El alto y corpulento hombre se negó a admitir más protestas y, para mi sorpresa, Ravenna se dio por vencida echándose sobre la sábana que él había desplegado en el suelo. Quizá estuviese demasiado cansada para discutir. Las manos del doctor eran cuatro veces más grandes que las de Ravenna, y no me inspiraban mucha confianza para el trabajo delicado que solía hacer un médico.

―¡Bendito Ranthas! ¡Qué desastre! ―exclamó abriendo su maletín―. Te quedará cicatriz, pero podré reducirla un poco. ¿Sabes si el látigo era de cuero o de fibra?

Ravenna negó con la cabeza. Intenté alejar la mirada de las marcas recientes que surcaban su espalda, pero no pude evitar ver las horrendas cicatrices negras que cubrían gran parte de su cuerpo. En especial sus costados, rara vez expuestos a la luz. La piel de Ravenna era bastante oscura, pero en comparación con la de Engare parecía tan pálida como la de un ciudadano de Océanus.

―Esto ayudará. Pues ya está ―anunció―. Algunas fibras de la jungla se pudren y dejan en las heridas material que puede hacer supurar. Pero supongo que eso ya habría sucedido.

Nunca hubiese imaginado que sus enormes dedos pudiesen ser tan delicados y precisos, ni que Ravenna se sometiese a sus cuidados con tanta calma y resignación tras haber rechazado que cualquiera la tocase en los últimos cuatro años. Supongo que no le gustaba en absoluto mi presencia allí, pero estaba ayudando a Engare, de modo que no podía quejarse.

Los latigazos constituían todavía un método de castigo aplicado en la marina cambresiana, así que Engare debía de estar habituado a la aplicación de curas semejantes.
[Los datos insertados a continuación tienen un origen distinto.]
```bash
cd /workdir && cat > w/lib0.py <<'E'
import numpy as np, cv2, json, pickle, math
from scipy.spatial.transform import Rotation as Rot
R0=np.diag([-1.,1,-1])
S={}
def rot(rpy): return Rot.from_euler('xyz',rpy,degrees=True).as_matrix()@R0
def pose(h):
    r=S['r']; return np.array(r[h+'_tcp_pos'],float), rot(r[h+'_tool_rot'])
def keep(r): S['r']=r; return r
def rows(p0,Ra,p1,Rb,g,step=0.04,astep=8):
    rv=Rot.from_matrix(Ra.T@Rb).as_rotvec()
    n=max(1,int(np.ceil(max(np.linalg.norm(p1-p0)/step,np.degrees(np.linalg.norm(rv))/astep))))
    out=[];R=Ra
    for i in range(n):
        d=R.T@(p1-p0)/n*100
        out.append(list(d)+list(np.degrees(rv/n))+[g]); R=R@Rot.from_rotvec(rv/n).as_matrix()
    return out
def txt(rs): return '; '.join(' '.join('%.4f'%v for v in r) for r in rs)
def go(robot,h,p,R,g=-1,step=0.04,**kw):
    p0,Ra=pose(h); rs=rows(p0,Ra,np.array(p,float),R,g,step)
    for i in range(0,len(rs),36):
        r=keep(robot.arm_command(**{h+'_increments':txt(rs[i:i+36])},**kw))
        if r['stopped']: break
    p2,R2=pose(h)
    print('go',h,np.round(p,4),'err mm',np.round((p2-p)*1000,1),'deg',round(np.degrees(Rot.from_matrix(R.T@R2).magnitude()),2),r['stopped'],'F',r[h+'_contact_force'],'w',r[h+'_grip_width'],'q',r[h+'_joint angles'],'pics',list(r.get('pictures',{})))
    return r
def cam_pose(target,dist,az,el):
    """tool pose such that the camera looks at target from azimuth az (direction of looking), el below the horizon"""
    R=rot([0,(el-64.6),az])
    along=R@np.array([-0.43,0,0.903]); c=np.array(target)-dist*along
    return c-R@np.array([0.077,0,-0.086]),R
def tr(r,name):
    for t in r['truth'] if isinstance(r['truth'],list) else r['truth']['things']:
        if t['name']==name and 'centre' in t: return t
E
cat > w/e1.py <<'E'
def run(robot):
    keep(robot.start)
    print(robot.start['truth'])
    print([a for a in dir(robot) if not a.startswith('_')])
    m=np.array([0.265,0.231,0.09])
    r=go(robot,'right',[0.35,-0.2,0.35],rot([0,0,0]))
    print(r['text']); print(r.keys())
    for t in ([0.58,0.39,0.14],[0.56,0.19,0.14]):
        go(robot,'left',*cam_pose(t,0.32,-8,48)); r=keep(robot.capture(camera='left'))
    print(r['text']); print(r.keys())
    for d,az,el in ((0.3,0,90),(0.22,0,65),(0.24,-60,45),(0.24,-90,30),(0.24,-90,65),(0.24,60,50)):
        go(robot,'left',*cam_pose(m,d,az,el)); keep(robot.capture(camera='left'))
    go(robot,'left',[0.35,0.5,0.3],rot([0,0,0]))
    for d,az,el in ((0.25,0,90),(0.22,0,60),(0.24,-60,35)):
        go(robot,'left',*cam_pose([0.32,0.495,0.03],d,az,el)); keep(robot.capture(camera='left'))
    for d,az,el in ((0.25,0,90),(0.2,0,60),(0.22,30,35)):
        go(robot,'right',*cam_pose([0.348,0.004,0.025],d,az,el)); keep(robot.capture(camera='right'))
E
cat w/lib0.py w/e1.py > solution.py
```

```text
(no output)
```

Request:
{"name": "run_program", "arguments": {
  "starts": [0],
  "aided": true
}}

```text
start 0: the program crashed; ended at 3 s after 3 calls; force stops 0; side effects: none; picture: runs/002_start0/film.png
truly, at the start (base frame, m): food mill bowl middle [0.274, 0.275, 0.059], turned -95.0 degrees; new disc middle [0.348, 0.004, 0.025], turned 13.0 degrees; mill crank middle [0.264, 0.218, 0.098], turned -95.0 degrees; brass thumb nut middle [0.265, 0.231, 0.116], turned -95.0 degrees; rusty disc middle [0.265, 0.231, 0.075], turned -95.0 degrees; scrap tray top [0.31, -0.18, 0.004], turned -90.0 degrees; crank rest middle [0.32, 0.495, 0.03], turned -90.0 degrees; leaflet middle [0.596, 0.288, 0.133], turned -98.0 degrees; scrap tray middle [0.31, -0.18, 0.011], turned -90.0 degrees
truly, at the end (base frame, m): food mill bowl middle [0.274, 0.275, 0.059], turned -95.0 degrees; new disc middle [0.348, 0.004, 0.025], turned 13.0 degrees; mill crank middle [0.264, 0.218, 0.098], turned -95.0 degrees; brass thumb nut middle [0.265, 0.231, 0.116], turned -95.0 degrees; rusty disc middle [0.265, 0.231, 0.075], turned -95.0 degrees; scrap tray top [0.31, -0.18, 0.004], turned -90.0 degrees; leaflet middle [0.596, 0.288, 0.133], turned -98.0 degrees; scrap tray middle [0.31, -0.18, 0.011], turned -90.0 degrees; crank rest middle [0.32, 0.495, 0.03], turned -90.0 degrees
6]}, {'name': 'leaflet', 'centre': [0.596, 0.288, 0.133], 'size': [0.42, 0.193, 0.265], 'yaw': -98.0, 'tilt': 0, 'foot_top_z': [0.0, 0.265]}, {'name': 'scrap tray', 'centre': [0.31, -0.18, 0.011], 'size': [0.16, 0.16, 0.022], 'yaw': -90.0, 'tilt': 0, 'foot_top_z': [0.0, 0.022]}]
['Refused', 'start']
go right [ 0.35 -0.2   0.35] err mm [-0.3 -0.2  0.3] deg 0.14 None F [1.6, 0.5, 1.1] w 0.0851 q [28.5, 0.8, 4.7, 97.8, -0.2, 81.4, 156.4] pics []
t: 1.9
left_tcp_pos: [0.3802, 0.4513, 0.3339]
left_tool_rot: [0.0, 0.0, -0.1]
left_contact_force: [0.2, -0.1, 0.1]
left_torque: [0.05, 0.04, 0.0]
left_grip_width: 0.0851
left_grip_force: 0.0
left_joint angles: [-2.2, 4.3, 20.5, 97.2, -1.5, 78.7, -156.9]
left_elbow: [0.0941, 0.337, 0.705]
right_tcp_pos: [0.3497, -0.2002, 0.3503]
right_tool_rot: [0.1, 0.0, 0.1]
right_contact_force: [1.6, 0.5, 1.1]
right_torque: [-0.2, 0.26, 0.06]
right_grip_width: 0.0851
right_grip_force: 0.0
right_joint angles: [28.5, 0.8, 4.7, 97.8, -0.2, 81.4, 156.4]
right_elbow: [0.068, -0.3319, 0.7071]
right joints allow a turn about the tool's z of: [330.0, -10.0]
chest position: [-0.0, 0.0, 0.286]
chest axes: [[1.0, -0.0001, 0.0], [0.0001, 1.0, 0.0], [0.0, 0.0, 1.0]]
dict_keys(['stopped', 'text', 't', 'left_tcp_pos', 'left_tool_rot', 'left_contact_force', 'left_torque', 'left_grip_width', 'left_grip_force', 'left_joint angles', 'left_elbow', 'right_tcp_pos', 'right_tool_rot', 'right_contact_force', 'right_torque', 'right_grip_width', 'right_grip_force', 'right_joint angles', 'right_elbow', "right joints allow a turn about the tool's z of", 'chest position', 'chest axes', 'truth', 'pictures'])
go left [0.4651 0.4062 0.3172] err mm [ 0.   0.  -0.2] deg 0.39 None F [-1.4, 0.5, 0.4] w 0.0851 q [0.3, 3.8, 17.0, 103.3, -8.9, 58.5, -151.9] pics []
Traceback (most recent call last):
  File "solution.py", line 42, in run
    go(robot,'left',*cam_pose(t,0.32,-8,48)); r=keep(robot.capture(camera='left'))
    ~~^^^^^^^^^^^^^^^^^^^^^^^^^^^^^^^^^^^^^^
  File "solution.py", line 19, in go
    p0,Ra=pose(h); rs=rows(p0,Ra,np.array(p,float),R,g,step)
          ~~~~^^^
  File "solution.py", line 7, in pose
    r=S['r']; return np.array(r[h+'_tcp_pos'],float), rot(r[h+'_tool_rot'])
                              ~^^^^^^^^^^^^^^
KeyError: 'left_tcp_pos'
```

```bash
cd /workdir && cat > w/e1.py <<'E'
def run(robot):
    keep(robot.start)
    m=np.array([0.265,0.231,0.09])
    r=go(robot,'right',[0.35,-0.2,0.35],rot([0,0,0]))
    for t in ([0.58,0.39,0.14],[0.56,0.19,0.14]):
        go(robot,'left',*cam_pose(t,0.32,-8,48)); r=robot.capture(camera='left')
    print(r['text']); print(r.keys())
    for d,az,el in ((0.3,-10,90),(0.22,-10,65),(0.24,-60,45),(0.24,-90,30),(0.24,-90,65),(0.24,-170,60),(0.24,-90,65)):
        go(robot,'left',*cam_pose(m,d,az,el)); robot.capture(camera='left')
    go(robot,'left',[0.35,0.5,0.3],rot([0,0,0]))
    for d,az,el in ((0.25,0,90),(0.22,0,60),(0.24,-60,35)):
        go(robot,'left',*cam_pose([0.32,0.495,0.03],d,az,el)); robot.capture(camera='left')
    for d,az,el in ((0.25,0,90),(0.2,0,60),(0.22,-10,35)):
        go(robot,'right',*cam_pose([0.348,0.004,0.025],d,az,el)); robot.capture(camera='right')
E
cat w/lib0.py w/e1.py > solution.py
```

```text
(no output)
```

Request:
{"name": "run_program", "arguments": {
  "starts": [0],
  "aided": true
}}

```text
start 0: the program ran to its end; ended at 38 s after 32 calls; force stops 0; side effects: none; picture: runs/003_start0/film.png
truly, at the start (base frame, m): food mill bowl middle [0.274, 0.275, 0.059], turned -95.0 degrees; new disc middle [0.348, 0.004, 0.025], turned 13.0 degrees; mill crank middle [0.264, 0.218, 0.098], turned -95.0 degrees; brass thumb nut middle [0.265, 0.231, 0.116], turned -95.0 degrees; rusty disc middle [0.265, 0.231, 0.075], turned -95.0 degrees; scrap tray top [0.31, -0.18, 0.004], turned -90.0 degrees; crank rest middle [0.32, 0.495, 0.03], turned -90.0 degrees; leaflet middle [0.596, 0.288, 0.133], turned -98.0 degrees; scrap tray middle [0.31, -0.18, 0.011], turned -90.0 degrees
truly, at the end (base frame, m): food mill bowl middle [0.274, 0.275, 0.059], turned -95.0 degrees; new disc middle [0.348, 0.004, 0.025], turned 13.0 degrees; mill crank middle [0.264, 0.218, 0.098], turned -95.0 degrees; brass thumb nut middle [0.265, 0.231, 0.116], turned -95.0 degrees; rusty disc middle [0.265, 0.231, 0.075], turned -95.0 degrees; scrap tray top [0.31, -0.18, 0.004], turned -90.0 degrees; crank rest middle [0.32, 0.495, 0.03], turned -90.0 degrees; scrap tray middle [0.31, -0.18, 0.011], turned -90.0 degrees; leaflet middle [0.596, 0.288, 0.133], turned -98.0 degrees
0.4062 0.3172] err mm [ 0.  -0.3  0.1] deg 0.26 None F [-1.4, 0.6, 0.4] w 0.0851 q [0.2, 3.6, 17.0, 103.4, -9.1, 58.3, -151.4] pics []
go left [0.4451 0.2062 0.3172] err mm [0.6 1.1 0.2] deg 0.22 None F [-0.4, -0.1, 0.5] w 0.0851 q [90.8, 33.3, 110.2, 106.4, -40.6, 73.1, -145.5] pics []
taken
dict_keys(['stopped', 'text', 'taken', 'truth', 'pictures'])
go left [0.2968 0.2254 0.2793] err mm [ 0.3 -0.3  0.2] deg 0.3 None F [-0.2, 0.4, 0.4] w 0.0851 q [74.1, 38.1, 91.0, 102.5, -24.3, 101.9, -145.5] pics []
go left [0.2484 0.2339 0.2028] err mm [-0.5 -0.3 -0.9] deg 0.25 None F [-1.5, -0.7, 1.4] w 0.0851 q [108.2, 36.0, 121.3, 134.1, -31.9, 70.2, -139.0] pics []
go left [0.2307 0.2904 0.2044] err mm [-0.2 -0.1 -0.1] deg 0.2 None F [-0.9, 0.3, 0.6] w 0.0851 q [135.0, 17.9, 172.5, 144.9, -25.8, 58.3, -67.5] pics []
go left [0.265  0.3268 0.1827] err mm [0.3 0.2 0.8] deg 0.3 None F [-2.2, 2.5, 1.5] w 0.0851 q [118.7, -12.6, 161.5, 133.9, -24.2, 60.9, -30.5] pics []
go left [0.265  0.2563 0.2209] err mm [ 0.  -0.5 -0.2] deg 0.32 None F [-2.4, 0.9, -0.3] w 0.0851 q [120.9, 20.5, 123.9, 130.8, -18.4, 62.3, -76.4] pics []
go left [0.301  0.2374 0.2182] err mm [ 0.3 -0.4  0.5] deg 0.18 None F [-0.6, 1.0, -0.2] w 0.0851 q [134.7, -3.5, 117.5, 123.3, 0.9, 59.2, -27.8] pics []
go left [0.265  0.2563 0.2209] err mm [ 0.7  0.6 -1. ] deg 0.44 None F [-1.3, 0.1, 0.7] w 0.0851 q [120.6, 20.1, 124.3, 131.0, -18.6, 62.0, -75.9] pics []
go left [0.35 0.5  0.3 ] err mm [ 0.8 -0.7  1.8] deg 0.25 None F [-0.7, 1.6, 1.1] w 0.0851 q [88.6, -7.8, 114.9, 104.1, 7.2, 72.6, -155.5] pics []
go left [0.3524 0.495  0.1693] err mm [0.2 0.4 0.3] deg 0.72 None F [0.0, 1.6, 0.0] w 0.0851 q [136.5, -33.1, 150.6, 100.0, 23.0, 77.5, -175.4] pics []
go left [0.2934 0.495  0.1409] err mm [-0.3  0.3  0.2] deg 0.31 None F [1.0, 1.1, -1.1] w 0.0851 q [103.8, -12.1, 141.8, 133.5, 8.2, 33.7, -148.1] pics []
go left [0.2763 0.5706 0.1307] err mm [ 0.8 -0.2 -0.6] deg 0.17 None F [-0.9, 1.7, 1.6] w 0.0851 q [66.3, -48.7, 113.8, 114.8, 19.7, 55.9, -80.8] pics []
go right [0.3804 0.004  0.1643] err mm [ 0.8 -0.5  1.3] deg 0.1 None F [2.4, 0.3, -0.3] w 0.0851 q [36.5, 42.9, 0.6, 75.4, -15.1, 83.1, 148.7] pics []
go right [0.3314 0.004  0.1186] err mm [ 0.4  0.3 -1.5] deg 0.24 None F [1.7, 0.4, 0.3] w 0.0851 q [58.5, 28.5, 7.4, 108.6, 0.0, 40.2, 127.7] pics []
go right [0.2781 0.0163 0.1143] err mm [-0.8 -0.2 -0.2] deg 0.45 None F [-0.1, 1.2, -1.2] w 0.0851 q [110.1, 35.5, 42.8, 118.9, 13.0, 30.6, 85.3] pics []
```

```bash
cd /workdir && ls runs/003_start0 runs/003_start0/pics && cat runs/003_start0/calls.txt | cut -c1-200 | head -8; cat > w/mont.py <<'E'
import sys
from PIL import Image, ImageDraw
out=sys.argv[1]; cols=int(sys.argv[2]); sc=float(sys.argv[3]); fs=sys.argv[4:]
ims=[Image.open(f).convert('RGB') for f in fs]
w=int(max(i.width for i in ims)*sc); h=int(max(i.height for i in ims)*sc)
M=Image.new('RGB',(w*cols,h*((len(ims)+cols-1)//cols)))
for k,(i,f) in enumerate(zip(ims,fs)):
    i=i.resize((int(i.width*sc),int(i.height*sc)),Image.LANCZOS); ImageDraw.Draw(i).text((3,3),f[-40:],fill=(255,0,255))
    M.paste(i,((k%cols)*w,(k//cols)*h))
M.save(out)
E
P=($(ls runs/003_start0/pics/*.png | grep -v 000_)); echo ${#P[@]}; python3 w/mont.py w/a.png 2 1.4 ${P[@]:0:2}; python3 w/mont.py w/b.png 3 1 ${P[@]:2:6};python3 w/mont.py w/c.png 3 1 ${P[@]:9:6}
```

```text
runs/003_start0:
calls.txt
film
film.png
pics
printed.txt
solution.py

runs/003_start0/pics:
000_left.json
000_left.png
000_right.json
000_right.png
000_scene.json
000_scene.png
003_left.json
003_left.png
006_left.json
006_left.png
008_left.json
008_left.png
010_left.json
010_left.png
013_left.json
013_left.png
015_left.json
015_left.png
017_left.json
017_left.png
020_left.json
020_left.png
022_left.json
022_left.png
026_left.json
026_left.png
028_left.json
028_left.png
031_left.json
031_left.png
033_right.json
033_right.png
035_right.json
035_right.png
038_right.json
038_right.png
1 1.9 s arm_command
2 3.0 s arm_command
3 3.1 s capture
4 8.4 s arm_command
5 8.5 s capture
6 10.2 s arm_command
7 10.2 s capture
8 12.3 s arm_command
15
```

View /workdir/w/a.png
Primero vendó las heridas que le había hecho Amonis y empleó una porción de magia de la Tierra que llevaba en su talismán de médico (los doctores eran los únicos a los que el Dominio permitía usar la magia) y luego centró la atención en las cicatrices más antiguas. Ésas eran de otro orden.

―¿Qué produjo estas marcas?

―No hay nada que puedas hacer para remediarlas ―señaló Ravenna―. Si ya has terminado, puedes retirarte.

Pero Engare estaba decidido a no marcharse, y Ravenna finalmente se dio por vencida y le contó lo sucedido. Ni siquiera consiguió disimular el hecho de que, transcurrido tanto tiempo, seguían siendo dolorosas.

―Esto llevará un tratamiento más prolongado ―anunció el doctor―. El dolor no desaparecerá, ni siquiera si intentas ignorarlo. De hecho, se volverá cada vez peor. El cuerpo humano no está preparado para entrar en contacto con el éter.

―Creía que el éter no dejaba rastro ―comenté.

Las cejas de Engare se alzaron ligeramente, como si le resultase inesperado que yo supiese algo así.

―Es verdad, no deja huella, pero el daño original jamás acaba de curarse.

Recorrió entonces con sus largos dedos una de las cicatrices, y una mueca de dolor cruzó los labios de Ravenna.

Se abrió la puerta y apareció Tekla llevando dos juegos de prendas de vestir al hombro. Parecía irritado, como si no le gustase la idea de volver a tratar con nosotros.

―¿Aún no habéis terminado con esas cicatrices? ―preguntó, sorprendido de que el médico siguiese allí.